This article is meant for people who have already seen Spectre, now in theaters. Heavy spoilers to follow.
Sam Mendes' Spectre tries earnestly to be a romp, I'll give it that. It's at least a welcome tonal shift from its gloomier yet ultimately slicker predecessor. But I'm not here to review Spectre (Bob took care of that), though I think my feelings on it are about to become evident.
Let's get something out of the way first. We've all seen Batman Begins. It is a fine movie, I personally love it. But without question it's changed franchise filmmaking for the worse. In setting such an exemplary blueprint for revitalizing dying brands, Hollywood has rained similar treatment down upon every property from your childhood ever. But how familiar is too familiar? And can said blueprint be adhered to a little too closely?
You bet your ass. And this isn't even the first time this device has been rehashed in a franchise in the last decade. In terms anyone who's taken the SAT understands:
Narratively speaking, Ra's al Ghul (Batman Begins, 2005) is to Talia al Ghul (The Dark Knight Rises, 2012) is to Khan Noonen Signh (Star Trek Into Darkness, 2013) is to Ernst Stavro Blofeld (Spectre, 2015).
I'm writing of course about the wildly popular trope of obfuscating an established villain's identity in a reboot. Let's just call it "Ra'sing," wherein some form of Liam Neeson, Marion Cotillard, or Benedict Cumberbatch reveals to Christian Bale/Chris Pine that they've been some form of Ken Watanabe, still just Marion Cotillard, or Ricardo Montalban all along!
Ra'sing worked in Begins because Jonathan Nolan and David Goyer's script did backflips in restructuring the Batman mythos for film. No longer is Batman trained by some obscure mountain man named Henri Ducard as in the comics. Merging the Ducard and al Ghul characters both circumvented legit fans' expectations and led to a neat reveal that invigorated Begins' final act. But that's all it was: neat. And while not the inventor per se, Begins popularized two narrative devices that Spectre apes with reckless abandon:
- The hero's backstory is inextricably linked with that of the villain's.
- Said villain is going to pretend to be someone else for two thirds of the movie. Because reasons.

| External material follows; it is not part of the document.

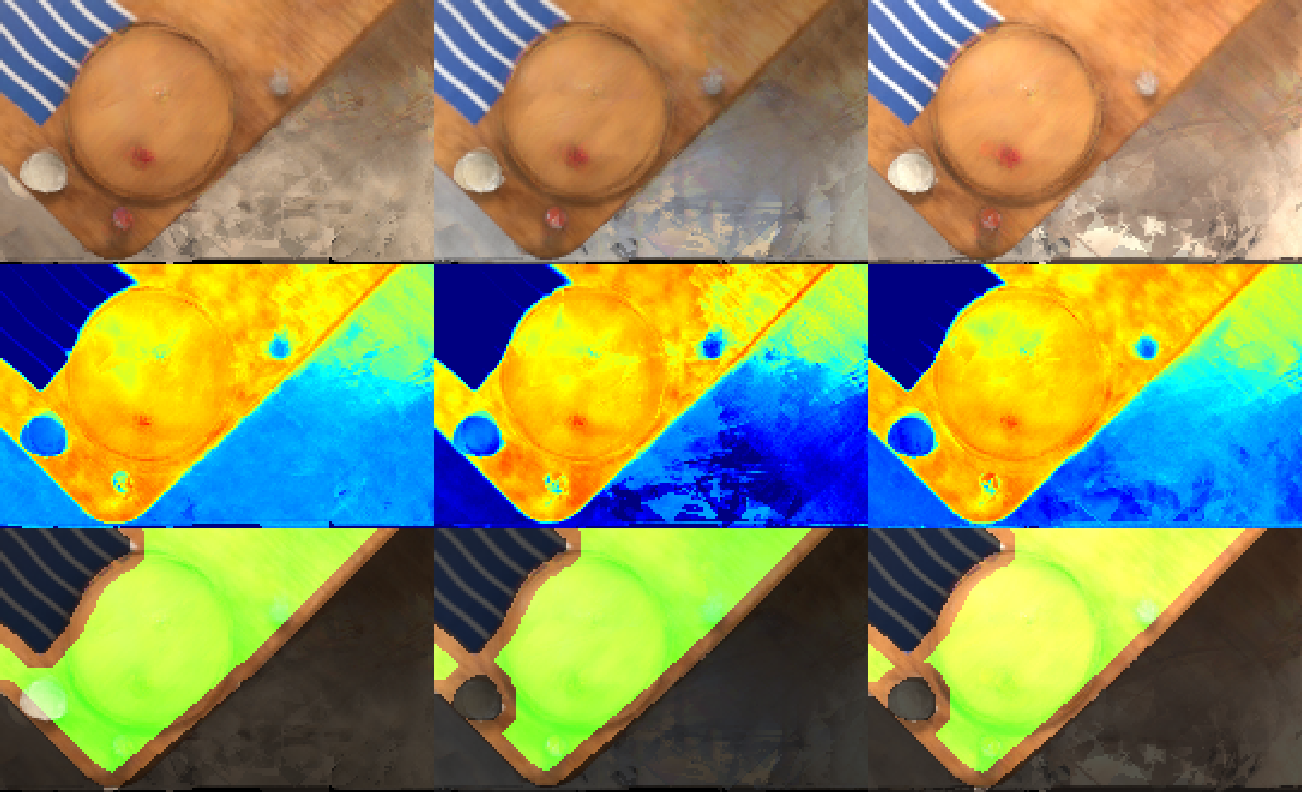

That second one is the real bullshit. That Christoph Waltz's Franz Oberhauser is ultimately revealed as Blofeld in Spectre is hardly a surprise. (If you're new to the series you can educate yourself on the Bond villain and where he fits into the earlier films here). Spectre tying Bond and Blofeld's origins together (like that of Batman and Ra's al Ghul's in Begins) only adds to the prevailing hokiness of the film's late-stage meltdown. But let's go one step further and confront Spectre's simplest, most-glaring idiocy:
Who the hell cares if the Franz Oberhauser in Spectre is Blofeld?
And I'm not talking about you or I. There are Bond fans who know the history and care, that's fine. No, I'm talking about the actual characters in this goddamn movie. Who seriously cares if Franz Oberhauser changes his name to Blofeld in this movie called Spectre? They don't. And that's a problem.
I have no issue with the Bond films dusting off old characters. More the merrier. But when a pivotal moment of the film is rendered meaningless because it exists solely to "surprise" fans, not because it serves some significance to the people on screen, that moment flat out sucks. The name "Blofeld" might as well be a random sequence of letters to this James Bond, so why should it mean anything as it relates to Spectre? Why is it treated with bombastic score and close-up of Waltz's mugging face? It only works if the foundation has been laid. And in Spectre it hasn't. Not even close.
Just a thought, but what's the harm of calling these characters by their actual names? Why can't characters from separate ideologies, who've never met in the past, meet and battle it out all the while going by their real names? Why can't a guy named Bond have a fight with a guy named Blofeld and not have it mucked up by bullshit backstory and familial silliness? The narrative switcheroo has become so prolific that some loons are already positing Ben Affleck's Batman is a red herring for Christian Bale's return in Batman v. Superman.
The argument can be made that this is all the internet's fault, and it probably is to some extent. Filmmakers now purposefully muddy the inclusion of characters like Khan or Blofeld as a way of swerving blogs and trades from a film's true nature. As if we're supposed to be grateful for these odd trojan horses that make no damn sense in the final product. This movie is called Spectre, and the Blofeld character is synonymous with everything that name means to this franchise. No one was fooled here, and the inclusion of such parlor tricks feels tedious and deflating in 2015.